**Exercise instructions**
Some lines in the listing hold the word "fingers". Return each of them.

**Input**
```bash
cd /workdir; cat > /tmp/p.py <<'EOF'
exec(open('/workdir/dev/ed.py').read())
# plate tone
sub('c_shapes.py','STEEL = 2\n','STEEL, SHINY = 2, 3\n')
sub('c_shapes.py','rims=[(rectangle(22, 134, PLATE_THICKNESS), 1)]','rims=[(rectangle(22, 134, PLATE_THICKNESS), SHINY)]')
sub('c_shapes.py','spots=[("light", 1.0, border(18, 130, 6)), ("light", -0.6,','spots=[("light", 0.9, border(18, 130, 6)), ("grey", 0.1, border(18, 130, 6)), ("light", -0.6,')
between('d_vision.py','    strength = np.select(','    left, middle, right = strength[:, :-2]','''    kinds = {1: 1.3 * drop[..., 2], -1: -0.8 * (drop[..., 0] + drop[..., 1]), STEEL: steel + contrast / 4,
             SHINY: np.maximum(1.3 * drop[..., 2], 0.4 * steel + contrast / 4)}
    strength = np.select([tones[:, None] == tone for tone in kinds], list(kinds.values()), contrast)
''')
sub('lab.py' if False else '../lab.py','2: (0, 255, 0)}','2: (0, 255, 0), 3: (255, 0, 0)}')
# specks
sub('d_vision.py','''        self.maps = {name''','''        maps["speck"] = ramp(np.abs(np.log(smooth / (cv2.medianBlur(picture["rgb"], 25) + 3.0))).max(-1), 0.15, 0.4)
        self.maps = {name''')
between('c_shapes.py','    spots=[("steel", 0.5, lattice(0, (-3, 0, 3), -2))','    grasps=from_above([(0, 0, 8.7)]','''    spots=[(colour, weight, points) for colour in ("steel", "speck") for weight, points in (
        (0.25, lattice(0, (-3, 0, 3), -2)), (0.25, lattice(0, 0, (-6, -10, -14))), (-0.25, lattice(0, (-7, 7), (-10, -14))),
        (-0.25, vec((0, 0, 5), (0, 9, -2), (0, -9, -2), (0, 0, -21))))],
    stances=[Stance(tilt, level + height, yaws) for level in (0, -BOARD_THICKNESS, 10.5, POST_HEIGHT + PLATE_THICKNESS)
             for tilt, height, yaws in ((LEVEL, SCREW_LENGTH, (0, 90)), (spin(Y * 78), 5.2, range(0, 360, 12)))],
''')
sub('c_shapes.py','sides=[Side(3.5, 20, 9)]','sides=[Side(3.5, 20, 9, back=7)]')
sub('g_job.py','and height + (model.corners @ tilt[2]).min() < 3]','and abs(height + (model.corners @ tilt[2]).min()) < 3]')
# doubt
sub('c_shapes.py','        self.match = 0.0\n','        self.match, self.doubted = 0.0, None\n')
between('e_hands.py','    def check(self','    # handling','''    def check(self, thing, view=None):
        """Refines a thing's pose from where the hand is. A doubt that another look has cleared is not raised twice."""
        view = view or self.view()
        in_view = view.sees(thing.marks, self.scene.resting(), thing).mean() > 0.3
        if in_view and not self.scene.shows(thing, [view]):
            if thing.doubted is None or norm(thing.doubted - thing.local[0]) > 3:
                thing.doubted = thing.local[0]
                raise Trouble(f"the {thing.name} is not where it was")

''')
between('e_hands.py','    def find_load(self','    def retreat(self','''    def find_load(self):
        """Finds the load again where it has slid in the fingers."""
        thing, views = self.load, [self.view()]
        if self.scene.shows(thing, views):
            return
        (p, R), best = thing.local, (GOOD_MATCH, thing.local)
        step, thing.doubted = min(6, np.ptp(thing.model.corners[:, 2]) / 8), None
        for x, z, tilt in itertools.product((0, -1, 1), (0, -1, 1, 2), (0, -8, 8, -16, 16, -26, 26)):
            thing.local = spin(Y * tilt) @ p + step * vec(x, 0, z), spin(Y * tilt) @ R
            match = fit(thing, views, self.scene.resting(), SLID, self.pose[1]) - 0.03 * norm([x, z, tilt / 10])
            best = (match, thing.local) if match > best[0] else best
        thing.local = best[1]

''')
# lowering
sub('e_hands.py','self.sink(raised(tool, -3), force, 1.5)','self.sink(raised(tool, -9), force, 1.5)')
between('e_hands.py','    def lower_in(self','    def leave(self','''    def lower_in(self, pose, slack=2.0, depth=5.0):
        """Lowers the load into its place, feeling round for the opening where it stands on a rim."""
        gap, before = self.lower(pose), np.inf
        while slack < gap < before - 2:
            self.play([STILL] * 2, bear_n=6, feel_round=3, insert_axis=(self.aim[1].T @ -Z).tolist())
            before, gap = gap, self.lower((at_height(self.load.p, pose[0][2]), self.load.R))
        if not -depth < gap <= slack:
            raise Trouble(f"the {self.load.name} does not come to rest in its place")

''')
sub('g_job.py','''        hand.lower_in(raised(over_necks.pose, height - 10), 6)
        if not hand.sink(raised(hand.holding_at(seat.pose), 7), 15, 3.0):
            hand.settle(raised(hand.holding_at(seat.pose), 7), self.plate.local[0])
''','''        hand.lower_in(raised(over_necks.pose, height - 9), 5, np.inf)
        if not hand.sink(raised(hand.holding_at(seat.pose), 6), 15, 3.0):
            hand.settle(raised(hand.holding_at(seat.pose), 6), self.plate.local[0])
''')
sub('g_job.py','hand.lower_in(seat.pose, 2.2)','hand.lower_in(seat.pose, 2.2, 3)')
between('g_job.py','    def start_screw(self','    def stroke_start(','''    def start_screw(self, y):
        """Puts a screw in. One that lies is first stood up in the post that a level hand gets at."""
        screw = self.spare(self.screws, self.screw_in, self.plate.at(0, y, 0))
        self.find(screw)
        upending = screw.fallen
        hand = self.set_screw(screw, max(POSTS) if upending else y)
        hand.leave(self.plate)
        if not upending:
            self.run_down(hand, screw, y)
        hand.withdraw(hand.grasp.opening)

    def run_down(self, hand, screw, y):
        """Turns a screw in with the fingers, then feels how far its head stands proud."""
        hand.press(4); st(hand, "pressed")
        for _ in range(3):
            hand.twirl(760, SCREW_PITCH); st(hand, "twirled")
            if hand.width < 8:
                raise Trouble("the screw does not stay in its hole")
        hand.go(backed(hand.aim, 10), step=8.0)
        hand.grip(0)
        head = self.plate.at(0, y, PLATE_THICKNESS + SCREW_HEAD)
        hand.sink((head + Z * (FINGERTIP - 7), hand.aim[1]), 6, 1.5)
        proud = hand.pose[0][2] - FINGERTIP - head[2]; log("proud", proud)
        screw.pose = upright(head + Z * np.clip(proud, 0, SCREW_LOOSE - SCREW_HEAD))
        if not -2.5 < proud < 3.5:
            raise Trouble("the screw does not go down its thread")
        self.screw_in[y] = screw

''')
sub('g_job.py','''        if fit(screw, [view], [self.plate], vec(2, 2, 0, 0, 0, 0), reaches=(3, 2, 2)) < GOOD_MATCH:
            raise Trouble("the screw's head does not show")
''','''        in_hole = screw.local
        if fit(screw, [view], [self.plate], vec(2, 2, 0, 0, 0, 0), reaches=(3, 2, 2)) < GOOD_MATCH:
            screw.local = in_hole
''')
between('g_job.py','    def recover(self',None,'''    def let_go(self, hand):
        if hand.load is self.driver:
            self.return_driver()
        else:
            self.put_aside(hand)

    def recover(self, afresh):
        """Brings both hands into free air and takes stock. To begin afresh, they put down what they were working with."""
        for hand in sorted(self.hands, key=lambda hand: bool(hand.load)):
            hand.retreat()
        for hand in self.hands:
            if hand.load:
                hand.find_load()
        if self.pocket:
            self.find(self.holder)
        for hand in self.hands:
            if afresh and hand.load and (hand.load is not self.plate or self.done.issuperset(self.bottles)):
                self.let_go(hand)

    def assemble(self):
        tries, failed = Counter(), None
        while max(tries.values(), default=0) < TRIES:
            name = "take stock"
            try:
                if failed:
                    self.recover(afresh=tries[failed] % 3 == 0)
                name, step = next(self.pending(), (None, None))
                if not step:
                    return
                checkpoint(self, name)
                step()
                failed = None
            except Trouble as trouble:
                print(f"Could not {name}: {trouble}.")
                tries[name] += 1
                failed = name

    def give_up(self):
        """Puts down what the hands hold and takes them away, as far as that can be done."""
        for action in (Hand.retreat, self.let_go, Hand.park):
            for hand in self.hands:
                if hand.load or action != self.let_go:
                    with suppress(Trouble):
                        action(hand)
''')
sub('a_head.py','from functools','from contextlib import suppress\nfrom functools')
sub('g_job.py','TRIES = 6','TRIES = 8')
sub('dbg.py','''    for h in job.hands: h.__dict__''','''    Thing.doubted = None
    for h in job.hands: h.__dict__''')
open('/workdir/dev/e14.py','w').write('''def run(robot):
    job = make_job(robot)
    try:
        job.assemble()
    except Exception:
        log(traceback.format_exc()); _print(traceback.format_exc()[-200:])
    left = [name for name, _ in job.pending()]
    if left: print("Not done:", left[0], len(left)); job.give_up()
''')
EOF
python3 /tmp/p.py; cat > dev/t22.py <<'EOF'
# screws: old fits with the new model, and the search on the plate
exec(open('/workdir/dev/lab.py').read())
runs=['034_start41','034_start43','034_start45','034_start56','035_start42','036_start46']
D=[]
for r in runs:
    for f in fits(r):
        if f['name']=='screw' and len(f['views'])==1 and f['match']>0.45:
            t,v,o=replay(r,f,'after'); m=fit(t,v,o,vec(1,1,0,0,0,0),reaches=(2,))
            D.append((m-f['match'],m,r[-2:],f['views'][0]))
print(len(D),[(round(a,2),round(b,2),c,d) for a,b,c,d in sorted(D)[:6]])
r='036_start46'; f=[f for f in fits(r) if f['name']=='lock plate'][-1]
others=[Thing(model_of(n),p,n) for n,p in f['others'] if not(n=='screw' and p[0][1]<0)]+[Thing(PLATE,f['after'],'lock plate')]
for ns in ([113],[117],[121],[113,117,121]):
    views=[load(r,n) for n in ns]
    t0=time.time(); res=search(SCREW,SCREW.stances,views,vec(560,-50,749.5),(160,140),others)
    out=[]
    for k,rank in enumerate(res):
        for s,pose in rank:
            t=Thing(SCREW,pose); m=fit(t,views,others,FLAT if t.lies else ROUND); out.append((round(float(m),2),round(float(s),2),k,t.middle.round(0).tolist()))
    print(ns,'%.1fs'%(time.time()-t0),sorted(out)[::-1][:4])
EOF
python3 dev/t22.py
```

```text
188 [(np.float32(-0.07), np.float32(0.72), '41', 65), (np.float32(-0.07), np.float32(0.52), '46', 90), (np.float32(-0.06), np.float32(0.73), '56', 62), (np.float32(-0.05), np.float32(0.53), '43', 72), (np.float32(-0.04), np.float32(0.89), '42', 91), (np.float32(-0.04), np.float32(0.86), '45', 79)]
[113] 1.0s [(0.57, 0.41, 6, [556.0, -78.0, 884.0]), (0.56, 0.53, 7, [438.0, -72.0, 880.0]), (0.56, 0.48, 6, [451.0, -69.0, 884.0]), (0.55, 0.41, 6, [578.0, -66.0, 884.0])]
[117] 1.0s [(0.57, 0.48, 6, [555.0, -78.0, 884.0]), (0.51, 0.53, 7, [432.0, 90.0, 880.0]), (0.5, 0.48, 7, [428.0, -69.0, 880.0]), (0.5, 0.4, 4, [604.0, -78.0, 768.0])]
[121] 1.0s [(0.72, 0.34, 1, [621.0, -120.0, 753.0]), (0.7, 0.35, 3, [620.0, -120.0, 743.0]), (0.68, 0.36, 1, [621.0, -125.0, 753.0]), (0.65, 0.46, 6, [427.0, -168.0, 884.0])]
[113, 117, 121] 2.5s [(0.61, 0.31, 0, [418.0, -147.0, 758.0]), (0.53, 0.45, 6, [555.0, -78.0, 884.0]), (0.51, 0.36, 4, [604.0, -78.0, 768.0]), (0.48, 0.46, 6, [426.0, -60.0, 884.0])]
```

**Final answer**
        """Finds the load again where it has slid in the fingers."""
        """Turns a screw in with the fingers, then feels how far its head stands proud."""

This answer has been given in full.